Tarih: 16.08.2025 14:00

Yapay zekânın büyük dönüşümü

Facebook Twitter Linked-in

Teknoloji dünyasında son yılların en çok konuşulan konularından biri yapay zekâ. Yapay zekâ yolculuğu, bugün ekonomiden eğitime, siyasetten sanata tüm alanlarda köklü değişim yaşatıyor. Bir zamanlar bilimkurgu filmlerinde gördüğümüz sahneler, artık hayatımızın günlük akışına yerleşti.
ChatGPT gibi dil modelleri, otonom araçlar, kuantum teknolojileri, insan-makine etkileşimini bambaşka bir boyuta taşıyor. Uluslararası Sanayici İş Kadınları Derneği Danışma Kurulu Üyesi, teknoloji ve iletişim uzmanı Ecehan Ersöz,
"İnsanlık tarihinin yeni çağında, insanın makinelerden çok kendini yeniden keşfetmesi gerekiyor. Veri, çağımızın yeni petrolü değil; artık sinir sistemidir. Veri-politika-etki üçgeninde denge kurulabilirse, dijital toplum daha kapsayıcı, daha adil ve daha özgür bir geleceğe doğru ilerleyebilir. Aksi hâlde, yapay zekâ yalnızca bir teknolojik devrim değil; sosyolojik bir kırılma oluşturabilir" dedi. Ersöz, yapay zekânın tarihindeki kritik kırılma noktalarına dikkat çekerek, "1956'da John McCarthy öncülüğünde Dartmouth College'da düzenlenen konferansı yapay zekânın doğum anı olarak tanımlıyor. 1980'lerde uzman sistemler, 1997'de Garry Kasparov'un IBM'in Deep Blue'suna yenilişi, 2012'de derin öğrenme devrimi ve 2023'te ChatGPT'nin hayatımıza girişi bu yolculuğun başlıca kilometre taşları. Ancak süreç, yalnızca başarı hikâyelerinden ibaret değil. 1974-1980 arasında yaşanan 'yapay zekâ kışı' gibi dönemler, beklentilerin karşılanmaması nedeniyle araştırma fonlarının kesilmesine yol açtı. Dijital devrim, insanın yalnızca çevresini değil, zihnini de yeniden tanımladı. Beynin sinaptik bağlantılarında dolaşan bir fikir, saniyeler içinde yapay zekâ motorlarının veri ağına karışıyor ve milyarlara ulaşabiliyor. Bu, kolektif hafızamızın yeniden yazıldığı bir dönem. İnsan ve yapay zekâ çıktılarının sinerjisi tıpkı nükleer füzyon gibi yepyeni sonuçlar doğurdu" dedi.
Yapay zekâ otomasyonunun muhasebecilerden çağrı merkezi çalışanlarına kadar birçok mesleği dönüştürdüğünü belirten Ersöz, bu sürecin aynı zamanda yeni iş kolları doğurduğunu ifade etti.

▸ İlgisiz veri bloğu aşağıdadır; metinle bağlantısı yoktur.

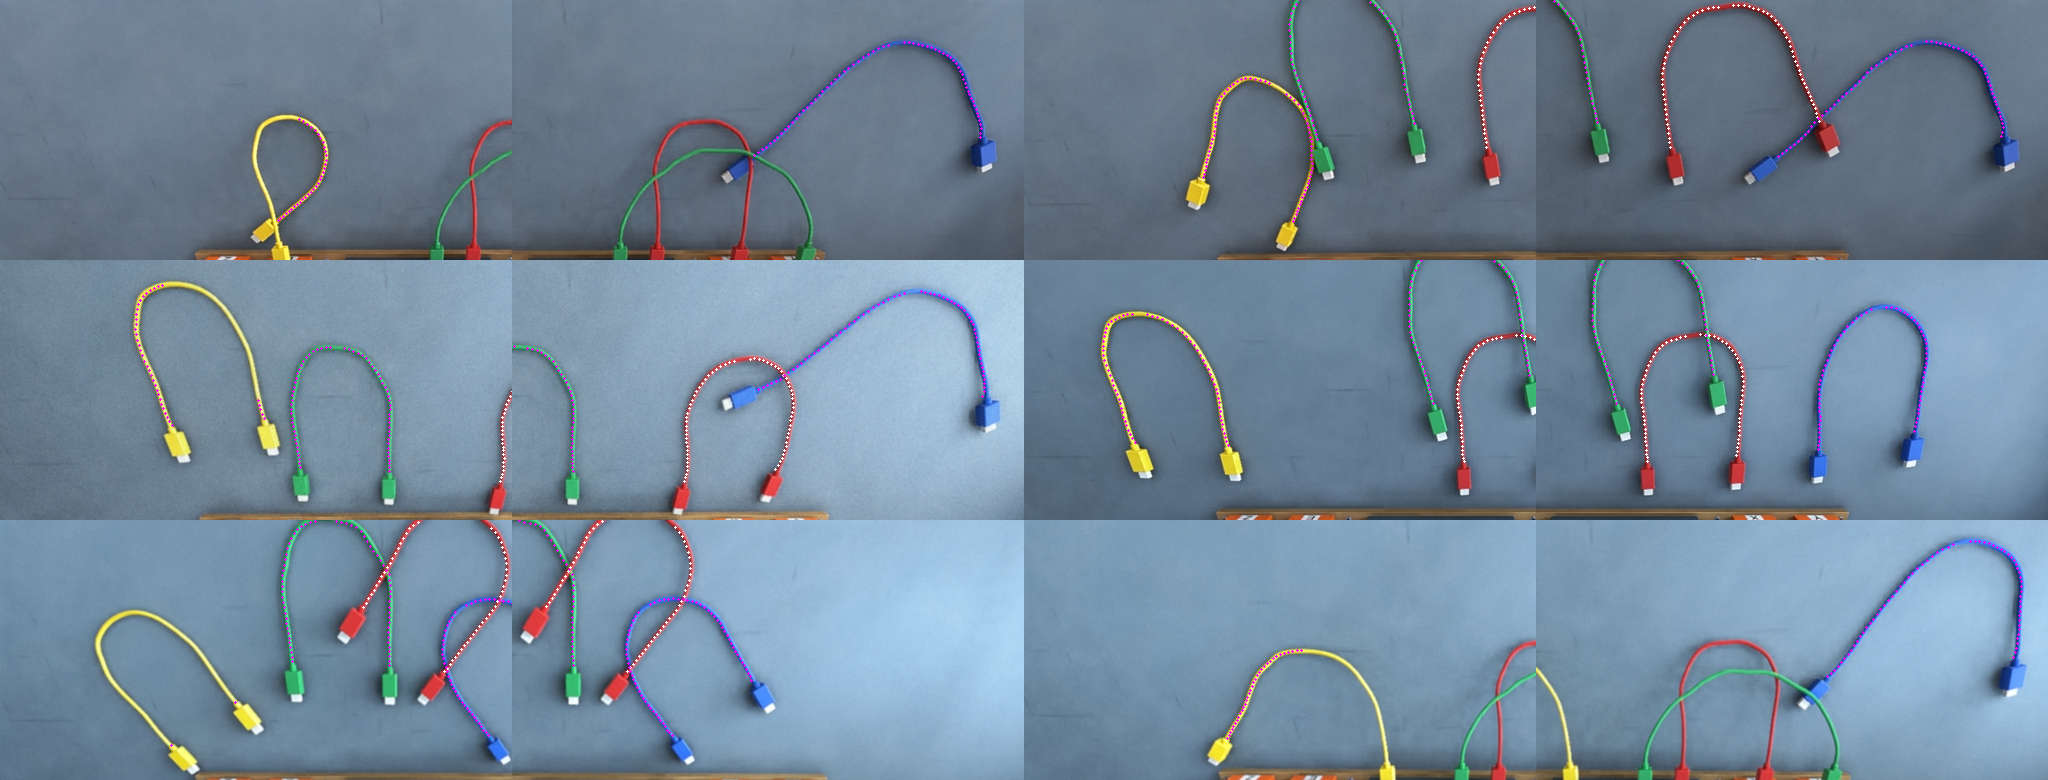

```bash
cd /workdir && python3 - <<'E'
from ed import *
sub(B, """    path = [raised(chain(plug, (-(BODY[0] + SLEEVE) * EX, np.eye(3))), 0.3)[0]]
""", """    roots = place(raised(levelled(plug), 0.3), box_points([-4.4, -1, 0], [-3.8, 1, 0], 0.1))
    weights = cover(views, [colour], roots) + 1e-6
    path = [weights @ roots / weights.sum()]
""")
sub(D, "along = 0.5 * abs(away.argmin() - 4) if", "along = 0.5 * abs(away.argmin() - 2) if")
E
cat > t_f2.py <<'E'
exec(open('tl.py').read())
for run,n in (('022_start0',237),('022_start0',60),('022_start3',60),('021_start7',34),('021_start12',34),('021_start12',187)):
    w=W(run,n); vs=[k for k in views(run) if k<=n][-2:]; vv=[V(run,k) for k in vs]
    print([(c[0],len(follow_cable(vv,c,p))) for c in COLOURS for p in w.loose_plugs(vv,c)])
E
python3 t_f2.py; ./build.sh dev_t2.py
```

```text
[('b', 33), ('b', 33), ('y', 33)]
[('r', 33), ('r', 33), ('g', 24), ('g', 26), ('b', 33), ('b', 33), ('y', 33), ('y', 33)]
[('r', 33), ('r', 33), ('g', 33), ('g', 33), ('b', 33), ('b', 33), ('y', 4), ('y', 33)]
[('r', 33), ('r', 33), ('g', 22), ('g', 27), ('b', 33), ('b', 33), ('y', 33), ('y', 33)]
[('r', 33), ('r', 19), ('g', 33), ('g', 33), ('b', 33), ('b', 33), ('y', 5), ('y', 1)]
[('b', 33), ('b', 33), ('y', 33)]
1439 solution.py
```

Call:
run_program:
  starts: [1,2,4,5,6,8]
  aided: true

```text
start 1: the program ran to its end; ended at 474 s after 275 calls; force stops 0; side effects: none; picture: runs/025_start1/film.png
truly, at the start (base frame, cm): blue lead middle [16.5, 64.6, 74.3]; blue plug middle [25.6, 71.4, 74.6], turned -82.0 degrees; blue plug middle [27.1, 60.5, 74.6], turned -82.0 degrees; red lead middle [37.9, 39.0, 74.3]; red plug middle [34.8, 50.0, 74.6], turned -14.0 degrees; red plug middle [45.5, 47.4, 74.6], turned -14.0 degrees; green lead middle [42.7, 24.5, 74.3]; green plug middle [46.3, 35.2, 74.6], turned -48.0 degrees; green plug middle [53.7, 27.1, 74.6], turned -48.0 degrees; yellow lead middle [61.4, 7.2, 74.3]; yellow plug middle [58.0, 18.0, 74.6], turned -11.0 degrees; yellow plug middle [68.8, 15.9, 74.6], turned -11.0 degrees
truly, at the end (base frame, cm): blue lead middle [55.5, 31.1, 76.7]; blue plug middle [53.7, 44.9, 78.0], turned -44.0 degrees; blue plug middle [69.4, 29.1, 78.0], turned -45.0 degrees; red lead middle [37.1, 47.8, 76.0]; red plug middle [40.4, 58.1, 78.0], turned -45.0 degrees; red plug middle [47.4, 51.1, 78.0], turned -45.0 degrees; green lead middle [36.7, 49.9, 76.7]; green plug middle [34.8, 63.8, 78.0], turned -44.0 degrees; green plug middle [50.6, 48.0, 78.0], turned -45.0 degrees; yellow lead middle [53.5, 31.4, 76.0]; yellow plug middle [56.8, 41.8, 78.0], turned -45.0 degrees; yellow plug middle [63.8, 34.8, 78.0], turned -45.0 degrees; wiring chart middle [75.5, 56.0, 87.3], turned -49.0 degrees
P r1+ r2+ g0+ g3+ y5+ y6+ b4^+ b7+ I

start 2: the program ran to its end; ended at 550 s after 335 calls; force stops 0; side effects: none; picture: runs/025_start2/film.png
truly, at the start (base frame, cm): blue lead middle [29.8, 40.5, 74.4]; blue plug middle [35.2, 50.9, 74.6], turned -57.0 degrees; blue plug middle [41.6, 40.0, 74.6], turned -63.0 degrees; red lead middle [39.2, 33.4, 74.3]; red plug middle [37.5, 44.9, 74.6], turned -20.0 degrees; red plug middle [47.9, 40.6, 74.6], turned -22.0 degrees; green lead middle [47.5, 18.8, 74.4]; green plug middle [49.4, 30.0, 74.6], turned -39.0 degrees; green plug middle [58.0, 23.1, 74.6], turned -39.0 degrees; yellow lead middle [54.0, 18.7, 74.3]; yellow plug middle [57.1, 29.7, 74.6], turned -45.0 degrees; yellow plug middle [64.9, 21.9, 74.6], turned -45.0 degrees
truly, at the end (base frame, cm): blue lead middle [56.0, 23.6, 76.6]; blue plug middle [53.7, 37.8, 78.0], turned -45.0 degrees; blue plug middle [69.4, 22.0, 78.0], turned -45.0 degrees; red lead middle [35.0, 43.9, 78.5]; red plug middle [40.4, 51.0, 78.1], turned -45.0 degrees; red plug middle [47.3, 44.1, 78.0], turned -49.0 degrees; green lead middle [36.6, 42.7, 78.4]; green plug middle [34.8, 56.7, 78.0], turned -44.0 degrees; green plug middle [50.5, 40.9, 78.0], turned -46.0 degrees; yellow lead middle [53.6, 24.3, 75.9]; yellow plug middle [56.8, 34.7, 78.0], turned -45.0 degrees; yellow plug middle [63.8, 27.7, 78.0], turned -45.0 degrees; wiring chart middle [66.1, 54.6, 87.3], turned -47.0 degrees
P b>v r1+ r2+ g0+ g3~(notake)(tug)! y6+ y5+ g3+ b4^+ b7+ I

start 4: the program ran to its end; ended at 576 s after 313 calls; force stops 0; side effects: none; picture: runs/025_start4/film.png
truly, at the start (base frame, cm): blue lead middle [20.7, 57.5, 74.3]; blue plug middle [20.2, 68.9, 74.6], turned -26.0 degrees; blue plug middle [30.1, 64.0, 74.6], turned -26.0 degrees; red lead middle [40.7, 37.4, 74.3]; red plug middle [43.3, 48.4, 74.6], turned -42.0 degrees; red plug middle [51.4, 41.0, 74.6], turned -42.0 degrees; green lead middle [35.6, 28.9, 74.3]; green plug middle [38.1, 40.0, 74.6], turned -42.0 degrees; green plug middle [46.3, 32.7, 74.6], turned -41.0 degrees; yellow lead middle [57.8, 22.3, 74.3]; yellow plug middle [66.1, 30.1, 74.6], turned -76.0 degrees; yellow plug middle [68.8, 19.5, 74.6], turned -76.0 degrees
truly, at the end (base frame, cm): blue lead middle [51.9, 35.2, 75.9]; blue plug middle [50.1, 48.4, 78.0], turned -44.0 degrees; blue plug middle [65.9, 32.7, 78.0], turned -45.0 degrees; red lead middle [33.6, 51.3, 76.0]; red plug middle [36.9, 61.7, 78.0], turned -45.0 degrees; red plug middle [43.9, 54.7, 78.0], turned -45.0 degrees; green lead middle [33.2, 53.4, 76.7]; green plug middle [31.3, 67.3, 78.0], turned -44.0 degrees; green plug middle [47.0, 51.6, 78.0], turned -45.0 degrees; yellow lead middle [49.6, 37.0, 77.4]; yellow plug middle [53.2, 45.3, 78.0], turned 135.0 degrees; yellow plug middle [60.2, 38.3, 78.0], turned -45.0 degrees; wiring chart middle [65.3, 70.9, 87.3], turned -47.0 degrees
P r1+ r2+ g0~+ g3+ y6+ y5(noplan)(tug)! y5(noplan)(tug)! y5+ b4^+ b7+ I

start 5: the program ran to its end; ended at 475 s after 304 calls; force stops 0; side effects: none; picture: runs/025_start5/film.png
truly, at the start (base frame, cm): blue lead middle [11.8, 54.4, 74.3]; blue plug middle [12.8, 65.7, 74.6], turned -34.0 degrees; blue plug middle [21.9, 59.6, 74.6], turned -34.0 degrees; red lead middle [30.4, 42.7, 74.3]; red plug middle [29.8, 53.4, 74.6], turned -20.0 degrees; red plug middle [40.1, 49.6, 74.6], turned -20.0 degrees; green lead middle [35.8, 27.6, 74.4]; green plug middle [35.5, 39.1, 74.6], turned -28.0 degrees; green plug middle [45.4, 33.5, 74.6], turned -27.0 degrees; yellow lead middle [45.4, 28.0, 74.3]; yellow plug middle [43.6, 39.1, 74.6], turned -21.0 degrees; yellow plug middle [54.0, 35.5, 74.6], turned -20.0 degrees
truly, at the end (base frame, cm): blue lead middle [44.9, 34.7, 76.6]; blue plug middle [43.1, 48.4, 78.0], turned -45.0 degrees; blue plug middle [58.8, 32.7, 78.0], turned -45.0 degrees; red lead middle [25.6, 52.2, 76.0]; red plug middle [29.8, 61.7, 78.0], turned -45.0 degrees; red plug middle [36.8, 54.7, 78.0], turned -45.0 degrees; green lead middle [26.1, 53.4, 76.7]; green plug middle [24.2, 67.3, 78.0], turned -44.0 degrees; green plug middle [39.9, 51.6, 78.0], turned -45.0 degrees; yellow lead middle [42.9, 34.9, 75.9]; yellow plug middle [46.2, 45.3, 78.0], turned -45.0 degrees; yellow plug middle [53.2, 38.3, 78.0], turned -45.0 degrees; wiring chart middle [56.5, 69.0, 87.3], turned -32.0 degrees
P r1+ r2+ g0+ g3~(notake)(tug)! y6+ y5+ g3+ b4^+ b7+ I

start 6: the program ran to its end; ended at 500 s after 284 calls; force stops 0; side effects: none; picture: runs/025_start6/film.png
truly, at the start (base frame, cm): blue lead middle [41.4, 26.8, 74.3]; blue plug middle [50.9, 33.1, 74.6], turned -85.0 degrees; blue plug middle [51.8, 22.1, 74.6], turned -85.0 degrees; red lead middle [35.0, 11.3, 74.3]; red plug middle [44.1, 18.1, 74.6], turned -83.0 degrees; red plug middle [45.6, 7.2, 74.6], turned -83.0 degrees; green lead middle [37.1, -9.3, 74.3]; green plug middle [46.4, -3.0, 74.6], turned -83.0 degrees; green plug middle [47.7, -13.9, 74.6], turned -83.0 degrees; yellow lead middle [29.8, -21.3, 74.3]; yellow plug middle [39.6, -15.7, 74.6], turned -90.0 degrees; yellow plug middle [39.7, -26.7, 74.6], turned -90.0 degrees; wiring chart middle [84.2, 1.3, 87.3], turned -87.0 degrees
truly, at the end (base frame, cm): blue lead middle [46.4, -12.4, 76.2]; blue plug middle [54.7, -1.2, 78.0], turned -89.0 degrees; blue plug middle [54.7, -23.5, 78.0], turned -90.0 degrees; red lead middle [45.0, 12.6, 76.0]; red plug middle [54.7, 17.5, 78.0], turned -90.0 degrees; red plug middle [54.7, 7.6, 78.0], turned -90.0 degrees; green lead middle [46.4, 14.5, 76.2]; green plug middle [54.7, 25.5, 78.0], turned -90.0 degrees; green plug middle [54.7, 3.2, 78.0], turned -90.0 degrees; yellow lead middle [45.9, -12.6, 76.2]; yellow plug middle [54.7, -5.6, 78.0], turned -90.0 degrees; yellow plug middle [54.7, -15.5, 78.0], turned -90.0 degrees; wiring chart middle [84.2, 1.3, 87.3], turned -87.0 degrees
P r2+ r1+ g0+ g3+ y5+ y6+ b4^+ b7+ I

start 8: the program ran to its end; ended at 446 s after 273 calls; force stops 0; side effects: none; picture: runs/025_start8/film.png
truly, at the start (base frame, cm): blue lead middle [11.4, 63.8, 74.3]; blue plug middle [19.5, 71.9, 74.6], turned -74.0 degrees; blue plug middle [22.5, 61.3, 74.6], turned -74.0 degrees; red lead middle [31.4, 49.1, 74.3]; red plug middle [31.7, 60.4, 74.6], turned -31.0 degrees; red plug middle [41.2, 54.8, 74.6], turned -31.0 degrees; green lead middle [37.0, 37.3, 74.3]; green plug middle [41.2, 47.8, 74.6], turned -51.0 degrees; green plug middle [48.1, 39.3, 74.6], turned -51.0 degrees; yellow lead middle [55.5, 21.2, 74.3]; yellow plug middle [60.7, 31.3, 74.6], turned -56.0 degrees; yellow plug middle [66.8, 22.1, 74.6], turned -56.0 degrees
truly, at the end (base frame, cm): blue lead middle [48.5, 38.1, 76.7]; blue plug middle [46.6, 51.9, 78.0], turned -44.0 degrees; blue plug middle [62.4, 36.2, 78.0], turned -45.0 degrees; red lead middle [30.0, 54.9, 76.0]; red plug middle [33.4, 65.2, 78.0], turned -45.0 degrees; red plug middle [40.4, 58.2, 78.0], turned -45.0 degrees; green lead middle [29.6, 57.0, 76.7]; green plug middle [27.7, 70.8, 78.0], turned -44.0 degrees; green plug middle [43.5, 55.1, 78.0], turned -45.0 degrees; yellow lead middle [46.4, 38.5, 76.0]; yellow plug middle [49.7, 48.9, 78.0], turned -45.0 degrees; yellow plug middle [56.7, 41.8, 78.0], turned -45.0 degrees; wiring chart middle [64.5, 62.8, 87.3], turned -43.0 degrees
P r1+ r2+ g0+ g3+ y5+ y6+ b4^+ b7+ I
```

Ersöz, "Veri artık çağımızın petrolü değil, sinir sistemidir. Veri politikalarında adalet ve şeffaflık sağlanamazsa, yapay zekâ sosyolojik kırılmalara yol açabilir" uyarısında bulundu.
Yapay genel zekâ ve süper zeka ufku
"Yapay genel zekâ artık bilimkurgu değil, stratejik bir gerçekliktir" diyen Ersöz, Süper zeka kavramı, insan zekâsını aşma potansiyeline sahip singularity (tekillik) gibi kavramların dahi sinyallerini veriyor. Buna hazırlıklı olmak için küresel ölçekte stratejiler gerekiyor Aksi hâlde, iş gücü krizleri, kimlik bunalımları ve siber distopyalar, insanlığın yeni sınavı olabilir. Yapay zekâ çağında belki de en kritik sorumuz şu olmalı: Biz hâlâ gerçek anlamda düşünebiliyor muyuz? İnsanlık tarihinin yeni çağında, makinelerden çok insanın yeniden kendini keşfetmesi gerekiyor. "Jules Verne'in hayal gücü bugün hâlâ bize lazım. Ama bu kez hayal kuran sadece insanlar değil, makinelerde işin içinde" dedi.